The circulation of the oceans has been strongly affected by plate
tectonics and major changes as the distribution of continents
changes.  The Earth's weather and climate must have been quite
different tens of millions of years ago when North and South America
were not yet connected.  The circulation is also subject to
relatively rapid fluctuations on time scales of several years; the weather
disturbances attributed to El Niño are well
known.
While the great Ice Age glaciers were melting in North America and
Europe, there were several events that upset the oceanic
circulation.  One such event was the catastrophic draining of
glacial Lake Agassiz.  Water that had been dammed by the ice began
to flow along the southern edge, just to the north of the Great
Lakes.  When that ice barrier collapsed some 70,000 150,000
cubic km of cold fresh water were released into the Atlantic
Ocean.  This is believed to have led to a major cooling event
throughout the northern hemisphere, in which the temperatures returned
to ice age levels.  Again, about 8,200 years ago when the last of
the ice broke up, there was a surge of water through the outlet of
Hudson's Bay followed by a brief cooling event.
Throughout the ice ages collapses of glaciers led to the release of
great volumes of ice and fresh water into the oceans at the edges of
North America and Greenland and caused short-lived climatic
disturbances.  These "Heinrich events" were accompanied by a
sudden cooling by several degrees in mid to high latitudes.
El Niño is a phenomenon related to the circulation of water near the
equator, and mainly affects the west coast of South America, though its
effects are felt as far north as British Columbia.  Usually the oceanic
circulation along the equator is in a sequence of horizontally aligned
rolls.  The El Niño Southern Oscillation (ENSO) is a breakup and
reorganization of those rolls at intervals of 5 to 8 years.  In
one phase of the ENSO the surface currents off the South American coast
flow toward the coast, bringing warm water.  In the other phase
the surface currents flow away from the South American coast,
accompanied by the upwelling of cold water from deep in the Pacific
Ocean.  The circulation system can be thought of as an unstable
oscillator, with two states.  The precise mechanism that causes
the switch from state to the other is not understood.  Enough is
known, however, to empirically model the effects on the atmosphere and
climate once either state is established.
The ENSO has become one of the important factors that must be included
in atmospheric circulation models for predicting the weather in western
North America.  Another oscillation, affecting the North Atlantic,
has been recognized for many years, but its significance has only
recently been understood.  The North Atlantic Oscillation (NAO) is
not as simple as the ENSO, since the currents do not flow parallel to
the equator; but it is thought to play a major role in the weather of
Europe.  The NAO is seen as an alterntion between a deep low
pressure region over Greenland and Iceland which brings westerly flow
and mild weather to Northern Europe, and a mild high pressure region
which brings cold weather to Northern Europe.  The change of state
occurs at intervals of five to ten years.
A drought is a sparsity of moisture sufficient to retard the growth of
vegetation throughout a widespread regions.  Because of the complicated
flow of moisture in the atmosphere, some regions, such as the Sahara
Desert are in a more-or-less permanent state of drought.  The
Sahara and many other arid deserts were not always dry.

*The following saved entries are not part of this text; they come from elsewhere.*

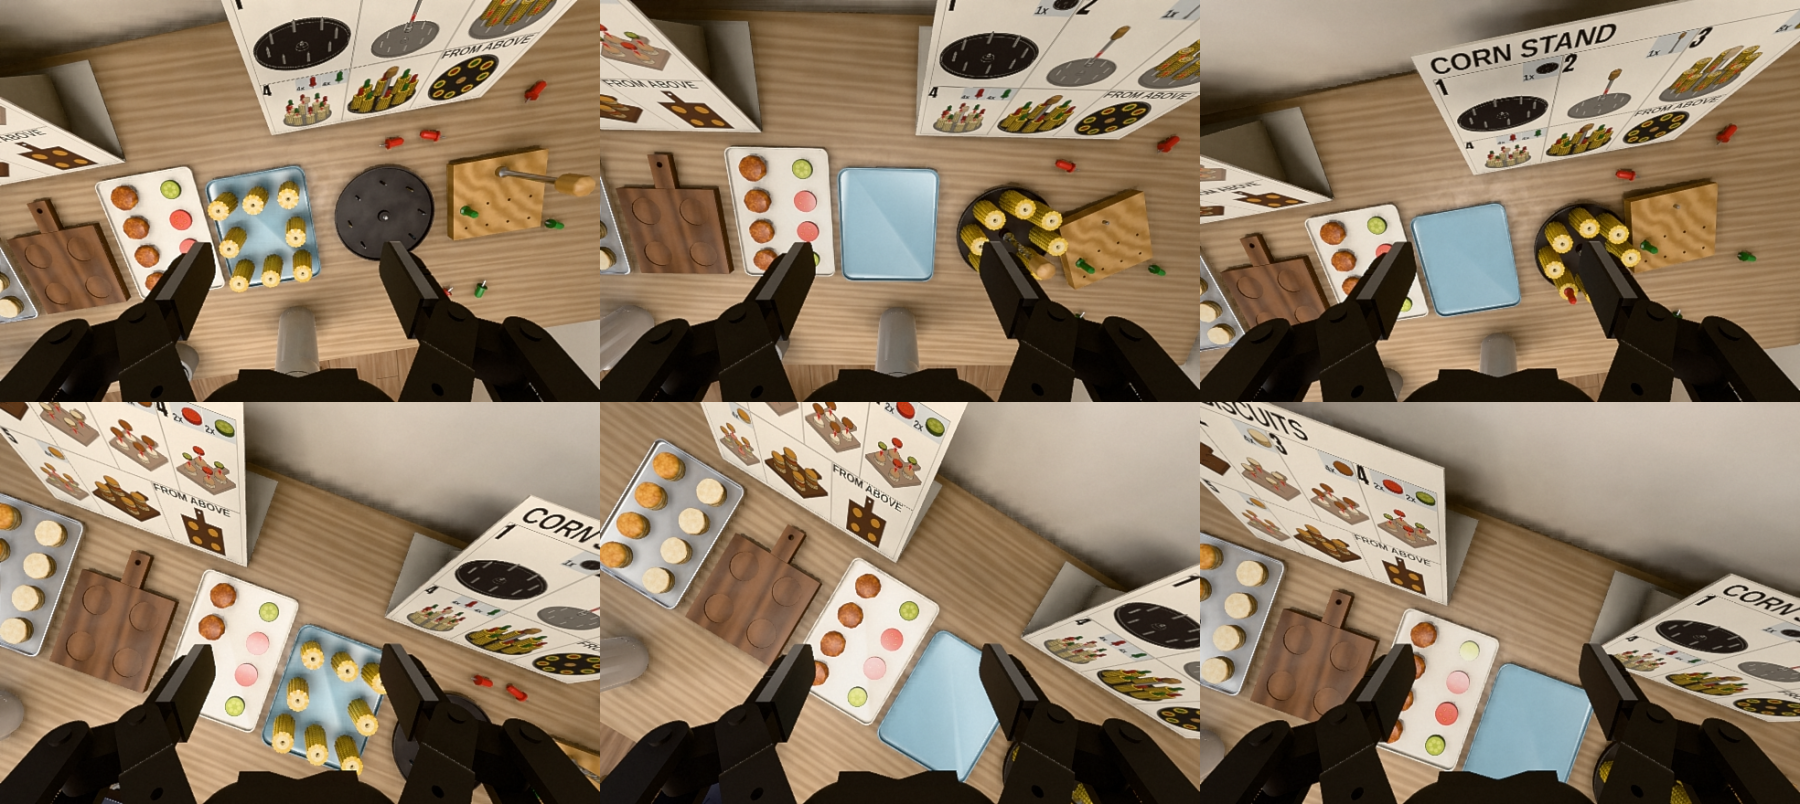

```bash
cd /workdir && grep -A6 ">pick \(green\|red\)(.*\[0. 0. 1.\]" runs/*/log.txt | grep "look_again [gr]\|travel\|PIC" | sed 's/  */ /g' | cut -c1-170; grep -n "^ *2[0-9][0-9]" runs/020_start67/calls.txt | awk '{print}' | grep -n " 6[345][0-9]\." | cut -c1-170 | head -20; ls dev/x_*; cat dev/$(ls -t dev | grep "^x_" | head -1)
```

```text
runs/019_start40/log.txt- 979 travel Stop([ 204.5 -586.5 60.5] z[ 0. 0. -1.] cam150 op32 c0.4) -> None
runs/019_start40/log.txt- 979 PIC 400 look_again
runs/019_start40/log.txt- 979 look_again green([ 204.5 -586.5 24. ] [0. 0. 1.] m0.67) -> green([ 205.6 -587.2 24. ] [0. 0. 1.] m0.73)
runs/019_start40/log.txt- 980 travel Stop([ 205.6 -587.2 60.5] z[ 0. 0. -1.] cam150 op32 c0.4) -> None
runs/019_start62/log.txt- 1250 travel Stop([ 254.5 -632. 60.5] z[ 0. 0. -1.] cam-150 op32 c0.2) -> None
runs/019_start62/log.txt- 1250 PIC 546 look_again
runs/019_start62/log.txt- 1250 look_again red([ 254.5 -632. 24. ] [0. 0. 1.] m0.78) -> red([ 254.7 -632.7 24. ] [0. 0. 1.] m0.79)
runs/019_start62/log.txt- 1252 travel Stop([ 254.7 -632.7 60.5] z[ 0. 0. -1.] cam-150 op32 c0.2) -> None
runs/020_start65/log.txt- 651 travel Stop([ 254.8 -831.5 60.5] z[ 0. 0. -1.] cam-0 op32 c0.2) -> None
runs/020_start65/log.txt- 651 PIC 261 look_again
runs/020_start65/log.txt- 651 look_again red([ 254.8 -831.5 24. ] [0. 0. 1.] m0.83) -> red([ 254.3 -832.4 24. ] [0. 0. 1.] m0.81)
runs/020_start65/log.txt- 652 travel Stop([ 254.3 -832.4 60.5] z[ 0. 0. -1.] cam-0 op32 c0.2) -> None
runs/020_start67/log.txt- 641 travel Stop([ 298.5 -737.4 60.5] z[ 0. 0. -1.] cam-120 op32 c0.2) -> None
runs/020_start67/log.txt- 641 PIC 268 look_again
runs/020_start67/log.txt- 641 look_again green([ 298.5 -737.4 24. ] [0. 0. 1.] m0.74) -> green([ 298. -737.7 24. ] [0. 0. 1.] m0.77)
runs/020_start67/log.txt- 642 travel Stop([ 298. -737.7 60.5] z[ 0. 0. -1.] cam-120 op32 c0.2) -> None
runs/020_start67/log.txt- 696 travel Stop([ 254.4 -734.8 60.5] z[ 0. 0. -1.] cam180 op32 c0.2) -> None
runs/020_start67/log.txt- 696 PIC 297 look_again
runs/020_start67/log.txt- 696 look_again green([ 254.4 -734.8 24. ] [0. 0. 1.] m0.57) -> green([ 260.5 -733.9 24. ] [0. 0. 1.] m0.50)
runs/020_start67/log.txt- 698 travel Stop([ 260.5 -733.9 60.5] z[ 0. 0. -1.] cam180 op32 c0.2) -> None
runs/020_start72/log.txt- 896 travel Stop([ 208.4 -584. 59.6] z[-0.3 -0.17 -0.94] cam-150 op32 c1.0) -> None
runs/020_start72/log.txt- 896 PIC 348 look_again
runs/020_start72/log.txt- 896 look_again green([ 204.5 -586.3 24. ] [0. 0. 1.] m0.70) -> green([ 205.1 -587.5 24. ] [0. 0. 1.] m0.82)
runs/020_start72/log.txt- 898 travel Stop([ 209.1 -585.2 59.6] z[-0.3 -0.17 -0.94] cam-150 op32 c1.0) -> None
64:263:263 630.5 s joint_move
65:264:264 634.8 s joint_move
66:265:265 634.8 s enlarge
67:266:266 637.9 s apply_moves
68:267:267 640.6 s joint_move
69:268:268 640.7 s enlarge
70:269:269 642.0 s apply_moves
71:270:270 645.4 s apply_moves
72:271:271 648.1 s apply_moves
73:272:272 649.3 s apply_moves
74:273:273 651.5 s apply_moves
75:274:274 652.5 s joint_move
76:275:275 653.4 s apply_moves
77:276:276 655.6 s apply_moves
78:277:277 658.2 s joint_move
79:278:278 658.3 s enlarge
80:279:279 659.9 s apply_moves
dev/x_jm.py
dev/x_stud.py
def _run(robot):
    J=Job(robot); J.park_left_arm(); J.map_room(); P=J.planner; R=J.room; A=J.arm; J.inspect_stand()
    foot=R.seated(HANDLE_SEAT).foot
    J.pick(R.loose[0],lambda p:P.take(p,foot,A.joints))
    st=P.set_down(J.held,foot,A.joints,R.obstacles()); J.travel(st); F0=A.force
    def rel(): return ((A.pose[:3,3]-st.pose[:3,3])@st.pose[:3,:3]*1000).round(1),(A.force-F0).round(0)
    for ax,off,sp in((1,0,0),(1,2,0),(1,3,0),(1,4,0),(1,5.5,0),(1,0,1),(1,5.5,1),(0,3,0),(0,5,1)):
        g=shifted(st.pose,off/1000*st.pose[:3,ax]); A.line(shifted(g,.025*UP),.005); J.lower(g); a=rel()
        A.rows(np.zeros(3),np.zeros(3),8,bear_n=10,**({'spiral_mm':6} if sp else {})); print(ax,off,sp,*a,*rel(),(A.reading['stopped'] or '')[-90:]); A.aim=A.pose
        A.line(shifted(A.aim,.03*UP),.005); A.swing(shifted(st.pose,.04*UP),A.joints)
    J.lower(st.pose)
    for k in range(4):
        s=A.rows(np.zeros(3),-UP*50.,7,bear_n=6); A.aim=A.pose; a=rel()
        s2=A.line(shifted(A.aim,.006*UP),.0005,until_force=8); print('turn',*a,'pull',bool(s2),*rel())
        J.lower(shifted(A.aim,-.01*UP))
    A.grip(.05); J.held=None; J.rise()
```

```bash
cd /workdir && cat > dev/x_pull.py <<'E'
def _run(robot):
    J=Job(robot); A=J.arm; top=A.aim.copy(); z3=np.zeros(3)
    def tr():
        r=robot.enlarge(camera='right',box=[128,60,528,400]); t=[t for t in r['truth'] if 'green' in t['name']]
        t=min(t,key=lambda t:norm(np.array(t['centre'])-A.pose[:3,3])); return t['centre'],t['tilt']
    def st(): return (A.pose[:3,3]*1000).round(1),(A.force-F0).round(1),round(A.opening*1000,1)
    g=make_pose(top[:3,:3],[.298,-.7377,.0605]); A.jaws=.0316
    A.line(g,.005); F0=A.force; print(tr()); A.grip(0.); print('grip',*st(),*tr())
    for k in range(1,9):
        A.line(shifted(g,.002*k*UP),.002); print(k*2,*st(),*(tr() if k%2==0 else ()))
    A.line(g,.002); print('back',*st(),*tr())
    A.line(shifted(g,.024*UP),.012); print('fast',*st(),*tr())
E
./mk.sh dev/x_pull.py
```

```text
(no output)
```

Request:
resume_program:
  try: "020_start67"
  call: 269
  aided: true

Some 12,000 to
6,000 years ago, at the end of the last Ice Age, the Sahara supported
abundant vegetation.  But it was probably susceptible to droughts, and
eventually the droughts became perpetual.  Droughts lasting from a year
to several decades occur frequently at the margins of deserts and in
continental interiors.  The American Great Plains and much of western
North America have been subject to long periods of drought, sometimes
lasting many decades.
Zebulon Pike's expedition to the Western Plains in 1810 returned
reports of an arid region, which came to be known as "The Great
American Desert".  Pike's reports have often been cited as an
example of how early explorers were misled by their own expectations,
based on the needs of agriculture.  We know now that Pike went west
during a period of drought.  Moreover, he visited some of the
most arid parts of the Great Plains.
Two other explorers, Isaac I. Stevens and John Palliser, visted the
western plains in the 1850's.  Palliser also reported severe aridity on
the Candian Plains, in what is now Alberta and Saskatchewan. 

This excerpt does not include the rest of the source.